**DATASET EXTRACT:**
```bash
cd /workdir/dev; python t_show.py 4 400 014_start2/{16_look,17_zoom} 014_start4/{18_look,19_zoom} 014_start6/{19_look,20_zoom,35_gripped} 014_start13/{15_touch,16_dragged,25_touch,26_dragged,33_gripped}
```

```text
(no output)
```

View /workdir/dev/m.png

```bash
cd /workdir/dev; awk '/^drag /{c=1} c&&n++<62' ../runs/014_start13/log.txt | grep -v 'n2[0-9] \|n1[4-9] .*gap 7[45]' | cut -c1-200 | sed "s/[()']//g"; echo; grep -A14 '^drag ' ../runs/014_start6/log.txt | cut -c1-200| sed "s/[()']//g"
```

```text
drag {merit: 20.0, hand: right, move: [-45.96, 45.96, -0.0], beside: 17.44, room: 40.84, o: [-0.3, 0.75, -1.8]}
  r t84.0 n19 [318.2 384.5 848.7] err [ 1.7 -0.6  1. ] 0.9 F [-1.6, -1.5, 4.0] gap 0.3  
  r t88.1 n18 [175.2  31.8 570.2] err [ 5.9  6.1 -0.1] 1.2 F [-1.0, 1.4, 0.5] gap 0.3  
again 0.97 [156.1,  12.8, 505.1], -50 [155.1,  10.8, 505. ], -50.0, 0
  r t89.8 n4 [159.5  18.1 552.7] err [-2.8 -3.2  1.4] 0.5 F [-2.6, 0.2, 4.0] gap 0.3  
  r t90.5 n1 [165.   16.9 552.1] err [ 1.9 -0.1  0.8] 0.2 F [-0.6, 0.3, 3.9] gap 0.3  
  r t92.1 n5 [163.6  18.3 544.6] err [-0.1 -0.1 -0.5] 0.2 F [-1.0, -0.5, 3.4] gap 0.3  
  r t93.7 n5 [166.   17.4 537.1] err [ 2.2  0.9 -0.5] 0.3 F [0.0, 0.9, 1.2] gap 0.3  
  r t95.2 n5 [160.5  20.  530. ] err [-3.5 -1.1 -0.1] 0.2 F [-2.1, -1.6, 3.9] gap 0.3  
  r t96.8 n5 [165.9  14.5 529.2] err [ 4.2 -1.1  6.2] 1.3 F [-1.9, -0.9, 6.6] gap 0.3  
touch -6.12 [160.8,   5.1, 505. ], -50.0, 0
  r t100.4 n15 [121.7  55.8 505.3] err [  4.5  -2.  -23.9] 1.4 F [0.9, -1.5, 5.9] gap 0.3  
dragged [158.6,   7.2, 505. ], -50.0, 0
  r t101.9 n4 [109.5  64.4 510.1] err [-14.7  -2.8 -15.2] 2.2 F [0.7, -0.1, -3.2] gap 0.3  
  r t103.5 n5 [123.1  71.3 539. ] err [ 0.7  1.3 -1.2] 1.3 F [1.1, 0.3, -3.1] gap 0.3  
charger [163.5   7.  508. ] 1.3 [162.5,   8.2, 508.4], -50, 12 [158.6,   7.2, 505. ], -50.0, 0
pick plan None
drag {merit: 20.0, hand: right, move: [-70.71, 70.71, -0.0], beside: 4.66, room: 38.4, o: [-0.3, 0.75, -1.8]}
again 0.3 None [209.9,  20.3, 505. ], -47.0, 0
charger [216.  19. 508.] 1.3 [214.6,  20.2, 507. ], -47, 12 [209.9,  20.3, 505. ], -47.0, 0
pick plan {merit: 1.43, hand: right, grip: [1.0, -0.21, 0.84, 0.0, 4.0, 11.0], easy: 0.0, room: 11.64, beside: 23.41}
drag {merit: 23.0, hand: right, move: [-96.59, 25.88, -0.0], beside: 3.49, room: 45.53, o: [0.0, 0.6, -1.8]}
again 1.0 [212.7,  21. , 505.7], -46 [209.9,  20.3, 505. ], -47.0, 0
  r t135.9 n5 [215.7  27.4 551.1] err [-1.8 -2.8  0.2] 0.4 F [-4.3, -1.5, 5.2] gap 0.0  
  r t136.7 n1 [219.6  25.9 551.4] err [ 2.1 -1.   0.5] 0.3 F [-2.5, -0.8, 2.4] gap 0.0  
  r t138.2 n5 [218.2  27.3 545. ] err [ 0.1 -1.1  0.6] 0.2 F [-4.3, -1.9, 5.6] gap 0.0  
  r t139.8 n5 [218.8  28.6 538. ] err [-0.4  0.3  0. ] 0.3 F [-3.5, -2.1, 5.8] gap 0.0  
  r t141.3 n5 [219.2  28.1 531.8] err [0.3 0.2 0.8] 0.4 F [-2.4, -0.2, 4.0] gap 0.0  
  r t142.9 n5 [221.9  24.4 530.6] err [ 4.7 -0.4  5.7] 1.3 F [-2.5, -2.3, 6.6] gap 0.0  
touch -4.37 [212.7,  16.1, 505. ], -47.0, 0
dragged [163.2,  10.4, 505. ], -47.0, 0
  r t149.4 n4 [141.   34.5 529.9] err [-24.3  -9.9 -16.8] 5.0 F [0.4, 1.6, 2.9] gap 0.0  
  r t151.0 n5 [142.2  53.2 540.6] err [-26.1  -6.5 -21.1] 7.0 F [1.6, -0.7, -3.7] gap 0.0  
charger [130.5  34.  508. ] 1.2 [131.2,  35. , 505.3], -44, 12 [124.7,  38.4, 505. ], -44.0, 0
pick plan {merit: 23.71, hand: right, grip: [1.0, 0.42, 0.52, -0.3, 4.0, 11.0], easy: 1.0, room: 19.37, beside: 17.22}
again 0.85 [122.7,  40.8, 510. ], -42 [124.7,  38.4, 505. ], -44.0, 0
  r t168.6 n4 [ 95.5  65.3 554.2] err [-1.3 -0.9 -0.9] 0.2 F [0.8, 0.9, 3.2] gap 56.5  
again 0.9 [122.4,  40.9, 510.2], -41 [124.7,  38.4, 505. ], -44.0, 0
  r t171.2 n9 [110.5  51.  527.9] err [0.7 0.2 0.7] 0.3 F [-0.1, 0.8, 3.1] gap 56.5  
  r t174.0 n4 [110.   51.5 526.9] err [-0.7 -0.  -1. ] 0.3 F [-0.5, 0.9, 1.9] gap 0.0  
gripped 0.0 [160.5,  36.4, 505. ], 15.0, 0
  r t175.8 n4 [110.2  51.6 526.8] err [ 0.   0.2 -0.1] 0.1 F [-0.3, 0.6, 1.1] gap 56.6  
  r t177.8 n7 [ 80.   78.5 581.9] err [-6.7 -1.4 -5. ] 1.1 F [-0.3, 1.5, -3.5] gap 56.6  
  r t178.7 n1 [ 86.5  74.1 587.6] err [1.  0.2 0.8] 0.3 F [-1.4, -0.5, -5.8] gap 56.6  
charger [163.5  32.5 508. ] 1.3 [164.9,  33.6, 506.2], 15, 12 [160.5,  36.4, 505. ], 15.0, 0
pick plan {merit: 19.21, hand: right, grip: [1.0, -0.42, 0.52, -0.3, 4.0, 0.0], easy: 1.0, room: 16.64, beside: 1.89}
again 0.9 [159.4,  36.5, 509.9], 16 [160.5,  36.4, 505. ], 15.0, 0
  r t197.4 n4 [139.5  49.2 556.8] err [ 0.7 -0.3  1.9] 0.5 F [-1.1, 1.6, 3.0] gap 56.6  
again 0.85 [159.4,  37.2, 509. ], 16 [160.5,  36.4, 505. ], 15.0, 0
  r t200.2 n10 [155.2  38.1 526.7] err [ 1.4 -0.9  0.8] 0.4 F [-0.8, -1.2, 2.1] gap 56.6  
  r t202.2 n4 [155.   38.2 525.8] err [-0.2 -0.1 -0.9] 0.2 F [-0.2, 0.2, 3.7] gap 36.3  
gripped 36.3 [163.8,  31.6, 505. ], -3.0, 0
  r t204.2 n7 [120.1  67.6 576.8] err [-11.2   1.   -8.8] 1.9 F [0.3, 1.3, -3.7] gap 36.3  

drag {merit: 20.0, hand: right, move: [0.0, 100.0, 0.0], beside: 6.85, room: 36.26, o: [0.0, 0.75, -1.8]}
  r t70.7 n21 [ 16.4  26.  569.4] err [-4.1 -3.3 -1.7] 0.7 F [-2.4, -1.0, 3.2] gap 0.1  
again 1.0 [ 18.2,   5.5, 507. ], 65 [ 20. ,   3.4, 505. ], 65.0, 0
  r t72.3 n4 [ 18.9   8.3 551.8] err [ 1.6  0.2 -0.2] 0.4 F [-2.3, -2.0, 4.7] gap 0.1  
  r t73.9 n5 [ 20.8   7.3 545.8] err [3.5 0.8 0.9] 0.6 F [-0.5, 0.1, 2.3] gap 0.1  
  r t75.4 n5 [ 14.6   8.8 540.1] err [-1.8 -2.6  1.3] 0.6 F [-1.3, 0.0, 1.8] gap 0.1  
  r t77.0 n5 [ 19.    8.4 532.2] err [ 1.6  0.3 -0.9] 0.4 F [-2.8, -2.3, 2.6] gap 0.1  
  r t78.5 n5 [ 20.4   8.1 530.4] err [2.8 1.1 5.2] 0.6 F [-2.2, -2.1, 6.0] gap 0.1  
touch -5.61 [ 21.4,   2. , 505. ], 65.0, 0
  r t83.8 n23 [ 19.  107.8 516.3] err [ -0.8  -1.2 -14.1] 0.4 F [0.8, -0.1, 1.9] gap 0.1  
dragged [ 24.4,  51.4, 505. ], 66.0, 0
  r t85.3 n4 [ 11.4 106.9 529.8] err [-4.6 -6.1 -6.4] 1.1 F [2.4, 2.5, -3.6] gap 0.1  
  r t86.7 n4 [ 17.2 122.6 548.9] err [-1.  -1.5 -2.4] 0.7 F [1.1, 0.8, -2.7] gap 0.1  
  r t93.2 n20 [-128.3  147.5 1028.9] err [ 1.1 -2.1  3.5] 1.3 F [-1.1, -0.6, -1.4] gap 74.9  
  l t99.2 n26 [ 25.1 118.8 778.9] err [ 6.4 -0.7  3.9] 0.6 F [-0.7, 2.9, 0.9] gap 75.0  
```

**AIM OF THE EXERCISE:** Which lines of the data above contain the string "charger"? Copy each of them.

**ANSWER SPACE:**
charger [163.5   7.  508. ] 1.3 [162.5,   8.2, 508.4], -50, 12 [158.6,   7.2, 505. ], -50.0, 0
charger [216.  19. 508.] 1.3 [214.6,  20.2, 507. ], -47, 12 [209.9,  20.3, 505. ], -47.0, 0
charger [130.5  34.  508. ] 1.2 [131.2,  35. , 505.3], -44, 12 [124.7,  38.4, 505. ], -44.0, 0
charger [163.5  32.5 508. ] 1.3 [164.9,  33.6, 506.2], 15, 12 [160.5,  36.4, 505. ], 15.0, 0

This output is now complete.